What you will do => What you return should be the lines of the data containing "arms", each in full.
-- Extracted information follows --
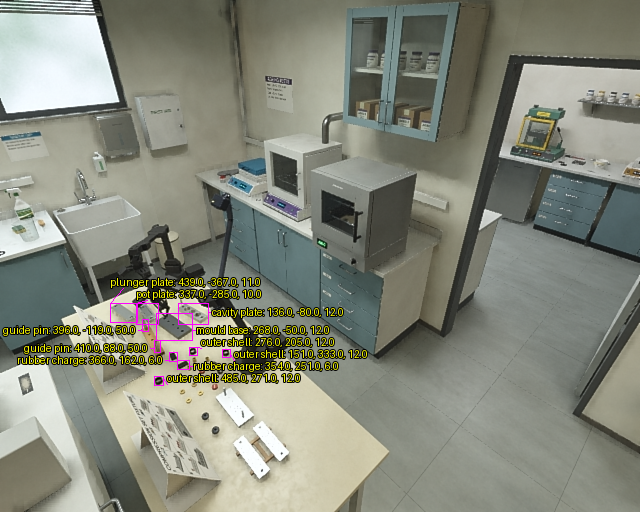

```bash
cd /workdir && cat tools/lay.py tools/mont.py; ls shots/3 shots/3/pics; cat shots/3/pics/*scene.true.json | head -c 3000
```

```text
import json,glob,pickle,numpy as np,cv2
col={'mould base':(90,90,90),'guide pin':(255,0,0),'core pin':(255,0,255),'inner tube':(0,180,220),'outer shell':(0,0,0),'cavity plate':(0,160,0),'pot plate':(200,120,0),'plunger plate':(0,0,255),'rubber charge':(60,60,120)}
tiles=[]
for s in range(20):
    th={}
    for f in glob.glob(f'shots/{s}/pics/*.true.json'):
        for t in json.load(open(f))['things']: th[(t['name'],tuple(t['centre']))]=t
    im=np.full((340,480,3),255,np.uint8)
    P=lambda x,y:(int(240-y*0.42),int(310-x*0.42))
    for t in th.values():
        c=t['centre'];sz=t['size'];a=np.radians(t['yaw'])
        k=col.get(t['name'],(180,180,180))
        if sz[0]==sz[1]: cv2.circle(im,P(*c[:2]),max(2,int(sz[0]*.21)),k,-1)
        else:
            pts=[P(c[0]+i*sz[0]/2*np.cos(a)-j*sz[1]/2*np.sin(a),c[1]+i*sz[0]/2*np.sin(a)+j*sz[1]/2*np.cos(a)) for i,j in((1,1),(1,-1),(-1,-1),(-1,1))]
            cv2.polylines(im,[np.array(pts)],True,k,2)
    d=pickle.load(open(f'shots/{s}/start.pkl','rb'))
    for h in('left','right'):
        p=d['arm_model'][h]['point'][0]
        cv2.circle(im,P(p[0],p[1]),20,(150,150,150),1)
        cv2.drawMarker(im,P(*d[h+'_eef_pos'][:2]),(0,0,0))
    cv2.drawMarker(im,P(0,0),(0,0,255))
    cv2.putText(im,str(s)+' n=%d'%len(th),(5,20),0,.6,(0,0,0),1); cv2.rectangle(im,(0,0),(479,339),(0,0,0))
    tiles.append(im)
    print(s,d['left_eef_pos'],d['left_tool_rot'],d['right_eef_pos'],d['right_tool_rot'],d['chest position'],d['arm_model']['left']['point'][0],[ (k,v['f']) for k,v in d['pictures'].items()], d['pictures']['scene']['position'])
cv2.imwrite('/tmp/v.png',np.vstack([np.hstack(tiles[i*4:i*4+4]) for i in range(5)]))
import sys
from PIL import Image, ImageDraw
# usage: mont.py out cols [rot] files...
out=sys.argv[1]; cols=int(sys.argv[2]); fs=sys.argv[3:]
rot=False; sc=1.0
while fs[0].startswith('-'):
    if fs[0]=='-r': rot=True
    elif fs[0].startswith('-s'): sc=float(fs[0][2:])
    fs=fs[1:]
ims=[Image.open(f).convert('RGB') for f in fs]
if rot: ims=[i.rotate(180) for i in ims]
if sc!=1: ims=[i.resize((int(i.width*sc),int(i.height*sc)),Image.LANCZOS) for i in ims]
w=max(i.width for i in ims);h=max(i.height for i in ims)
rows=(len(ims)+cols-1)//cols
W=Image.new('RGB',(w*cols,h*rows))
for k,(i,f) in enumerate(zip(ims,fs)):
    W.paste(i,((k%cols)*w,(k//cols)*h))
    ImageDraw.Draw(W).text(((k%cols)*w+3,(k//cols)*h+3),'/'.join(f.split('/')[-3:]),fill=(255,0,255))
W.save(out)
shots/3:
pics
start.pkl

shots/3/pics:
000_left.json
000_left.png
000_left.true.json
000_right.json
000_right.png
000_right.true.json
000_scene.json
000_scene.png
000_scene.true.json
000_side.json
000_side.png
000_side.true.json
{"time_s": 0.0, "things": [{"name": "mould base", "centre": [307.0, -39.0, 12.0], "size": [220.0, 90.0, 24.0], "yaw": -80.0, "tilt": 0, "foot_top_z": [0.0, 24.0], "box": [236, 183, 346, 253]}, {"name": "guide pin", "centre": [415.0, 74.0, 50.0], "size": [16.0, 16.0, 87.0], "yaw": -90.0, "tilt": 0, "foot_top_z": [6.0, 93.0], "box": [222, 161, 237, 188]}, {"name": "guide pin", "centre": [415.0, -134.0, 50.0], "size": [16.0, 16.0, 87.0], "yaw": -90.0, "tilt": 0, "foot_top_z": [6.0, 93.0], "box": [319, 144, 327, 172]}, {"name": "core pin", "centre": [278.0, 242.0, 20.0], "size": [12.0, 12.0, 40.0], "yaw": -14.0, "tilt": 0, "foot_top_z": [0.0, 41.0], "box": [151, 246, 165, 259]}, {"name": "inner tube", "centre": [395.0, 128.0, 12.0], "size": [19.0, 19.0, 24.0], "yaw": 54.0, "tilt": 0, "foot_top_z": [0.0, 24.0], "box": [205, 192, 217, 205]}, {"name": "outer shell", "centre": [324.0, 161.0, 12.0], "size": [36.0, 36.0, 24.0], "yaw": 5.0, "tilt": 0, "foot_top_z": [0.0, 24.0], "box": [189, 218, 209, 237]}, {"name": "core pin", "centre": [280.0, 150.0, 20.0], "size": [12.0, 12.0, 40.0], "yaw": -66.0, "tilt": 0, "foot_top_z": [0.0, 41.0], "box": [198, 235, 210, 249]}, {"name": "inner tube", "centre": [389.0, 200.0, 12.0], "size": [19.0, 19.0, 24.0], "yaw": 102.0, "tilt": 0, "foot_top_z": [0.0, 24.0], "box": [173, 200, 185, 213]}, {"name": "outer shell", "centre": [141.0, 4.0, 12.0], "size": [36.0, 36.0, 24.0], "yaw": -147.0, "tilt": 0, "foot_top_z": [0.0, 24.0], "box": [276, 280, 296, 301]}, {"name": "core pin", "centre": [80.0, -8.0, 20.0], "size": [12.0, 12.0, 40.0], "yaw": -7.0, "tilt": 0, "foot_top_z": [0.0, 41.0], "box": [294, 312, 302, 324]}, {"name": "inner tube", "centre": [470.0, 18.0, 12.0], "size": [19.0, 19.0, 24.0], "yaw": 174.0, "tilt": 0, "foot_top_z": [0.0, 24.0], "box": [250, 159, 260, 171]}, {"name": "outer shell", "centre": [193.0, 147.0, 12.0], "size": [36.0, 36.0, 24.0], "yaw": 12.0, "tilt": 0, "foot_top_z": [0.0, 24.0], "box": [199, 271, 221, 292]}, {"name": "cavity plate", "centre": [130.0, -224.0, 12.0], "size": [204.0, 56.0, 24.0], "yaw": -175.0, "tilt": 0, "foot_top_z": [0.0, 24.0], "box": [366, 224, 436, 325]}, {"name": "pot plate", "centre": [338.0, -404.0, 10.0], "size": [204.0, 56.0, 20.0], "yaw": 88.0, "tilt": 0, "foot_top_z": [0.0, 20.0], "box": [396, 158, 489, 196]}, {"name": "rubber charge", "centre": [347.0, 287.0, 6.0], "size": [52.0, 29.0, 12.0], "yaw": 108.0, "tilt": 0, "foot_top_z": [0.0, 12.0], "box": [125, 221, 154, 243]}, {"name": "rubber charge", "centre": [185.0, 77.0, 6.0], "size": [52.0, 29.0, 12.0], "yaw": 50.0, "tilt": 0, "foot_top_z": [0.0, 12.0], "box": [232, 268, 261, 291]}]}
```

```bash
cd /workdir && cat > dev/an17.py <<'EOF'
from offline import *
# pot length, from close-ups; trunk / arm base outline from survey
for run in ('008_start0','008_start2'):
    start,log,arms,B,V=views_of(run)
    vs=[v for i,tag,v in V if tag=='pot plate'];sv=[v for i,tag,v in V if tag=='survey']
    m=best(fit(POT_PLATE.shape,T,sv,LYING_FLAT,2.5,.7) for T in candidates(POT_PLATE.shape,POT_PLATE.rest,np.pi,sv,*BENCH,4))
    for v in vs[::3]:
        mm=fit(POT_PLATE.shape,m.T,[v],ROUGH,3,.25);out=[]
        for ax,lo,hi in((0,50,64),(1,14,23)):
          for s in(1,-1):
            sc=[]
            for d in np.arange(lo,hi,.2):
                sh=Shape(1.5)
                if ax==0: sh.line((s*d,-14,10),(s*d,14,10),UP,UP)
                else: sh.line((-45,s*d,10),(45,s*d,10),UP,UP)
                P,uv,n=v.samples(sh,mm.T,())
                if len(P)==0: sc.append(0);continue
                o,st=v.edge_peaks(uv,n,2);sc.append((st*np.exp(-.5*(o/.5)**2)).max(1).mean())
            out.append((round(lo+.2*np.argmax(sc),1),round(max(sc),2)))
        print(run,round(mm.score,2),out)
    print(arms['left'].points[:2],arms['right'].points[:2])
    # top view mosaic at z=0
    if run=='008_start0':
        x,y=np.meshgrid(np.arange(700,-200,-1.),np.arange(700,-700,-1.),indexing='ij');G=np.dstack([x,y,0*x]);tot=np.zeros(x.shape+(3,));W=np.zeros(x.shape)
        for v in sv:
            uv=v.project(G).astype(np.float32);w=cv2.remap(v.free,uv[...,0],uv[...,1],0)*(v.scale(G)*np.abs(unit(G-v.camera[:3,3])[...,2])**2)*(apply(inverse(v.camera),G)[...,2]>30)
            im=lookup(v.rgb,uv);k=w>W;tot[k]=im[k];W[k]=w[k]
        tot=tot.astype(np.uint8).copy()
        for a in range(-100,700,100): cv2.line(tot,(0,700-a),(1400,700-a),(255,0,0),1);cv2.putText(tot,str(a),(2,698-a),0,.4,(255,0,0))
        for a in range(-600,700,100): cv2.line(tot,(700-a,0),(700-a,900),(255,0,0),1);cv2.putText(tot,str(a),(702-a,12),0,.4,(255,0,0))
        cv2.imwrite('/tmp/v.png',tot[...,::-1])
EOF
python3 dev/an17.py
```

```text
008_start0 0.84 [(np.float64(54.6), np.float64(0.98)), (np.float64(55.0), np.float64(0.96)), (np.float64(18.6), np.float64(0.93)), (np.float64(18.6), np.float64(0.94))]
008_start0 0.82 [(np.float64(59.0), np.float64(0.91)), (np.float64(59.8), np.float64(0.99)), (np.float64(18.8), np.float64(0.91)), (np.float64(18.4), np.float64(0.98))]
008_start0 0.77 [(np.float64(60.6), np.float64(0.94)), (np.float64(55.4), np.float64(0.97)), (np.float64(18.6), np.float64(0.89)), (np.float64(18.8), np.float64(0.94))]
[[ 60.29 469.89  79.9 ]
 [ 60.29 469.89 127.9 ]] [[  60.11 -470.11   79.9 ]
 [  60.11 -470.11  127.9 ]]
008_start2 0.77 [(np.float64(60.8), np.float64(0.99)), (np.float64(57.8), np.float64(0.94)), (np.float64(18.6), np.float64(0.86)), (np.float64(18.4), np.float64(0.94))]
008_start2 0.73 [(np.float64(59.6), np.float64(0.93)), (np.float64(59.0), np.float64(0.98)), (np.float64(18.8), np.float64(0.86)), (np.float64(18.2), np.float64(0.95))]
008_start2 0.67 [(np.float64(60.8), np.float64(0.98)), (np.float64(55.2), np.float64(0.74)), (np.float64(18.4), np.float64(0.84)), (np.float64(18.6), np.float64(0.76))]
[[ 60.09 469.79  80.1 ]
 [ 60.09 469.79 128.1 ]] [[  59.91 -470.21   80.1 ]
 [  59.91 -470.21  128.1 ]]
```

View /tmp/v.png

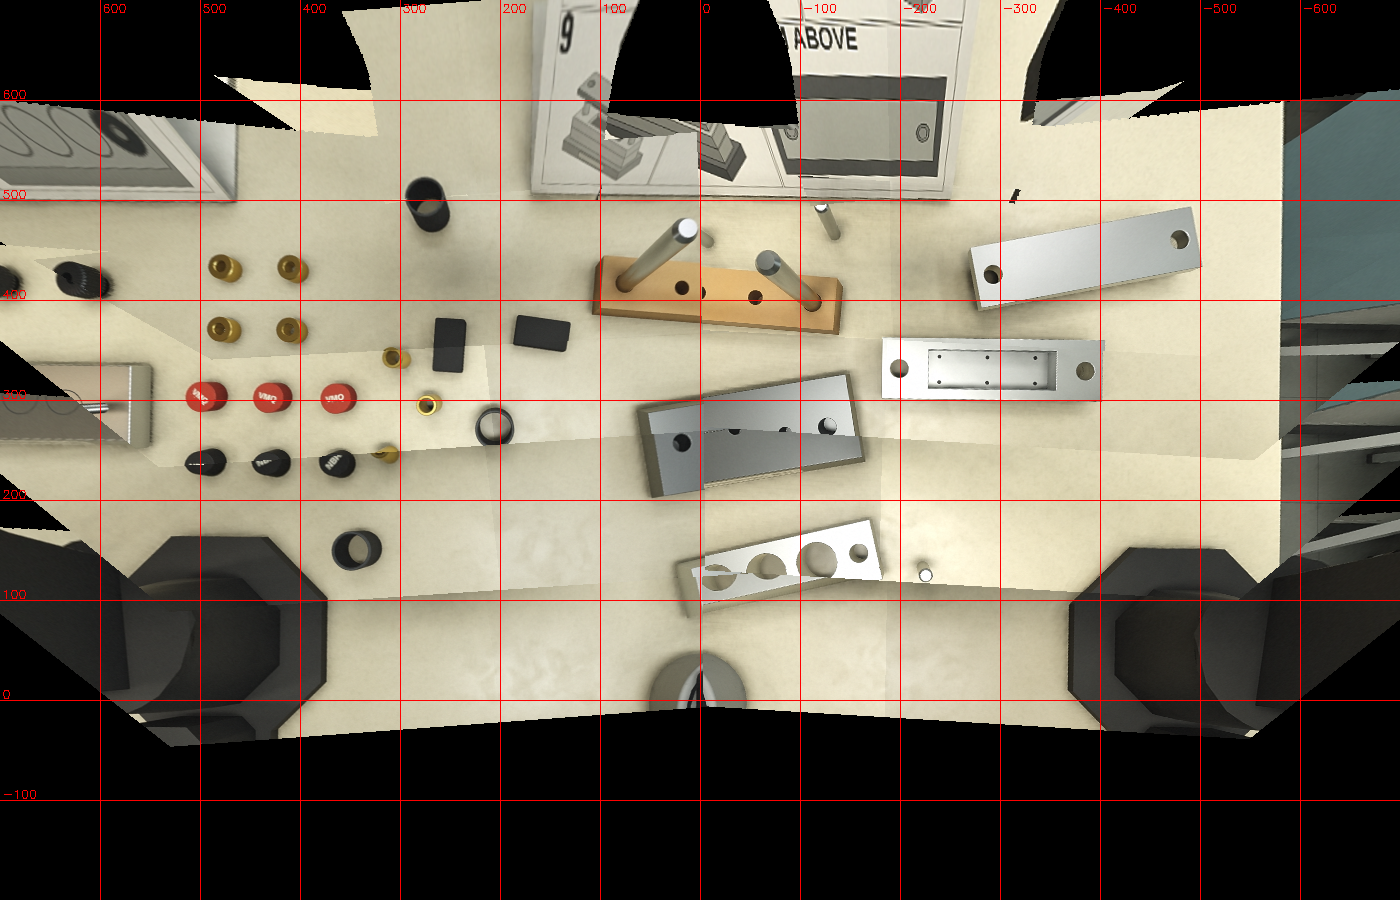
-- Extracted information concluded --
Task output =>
    start,log,arms,B,V=views_of(run)
    print(arms['left'].points[:2],arms['right'].points[:2])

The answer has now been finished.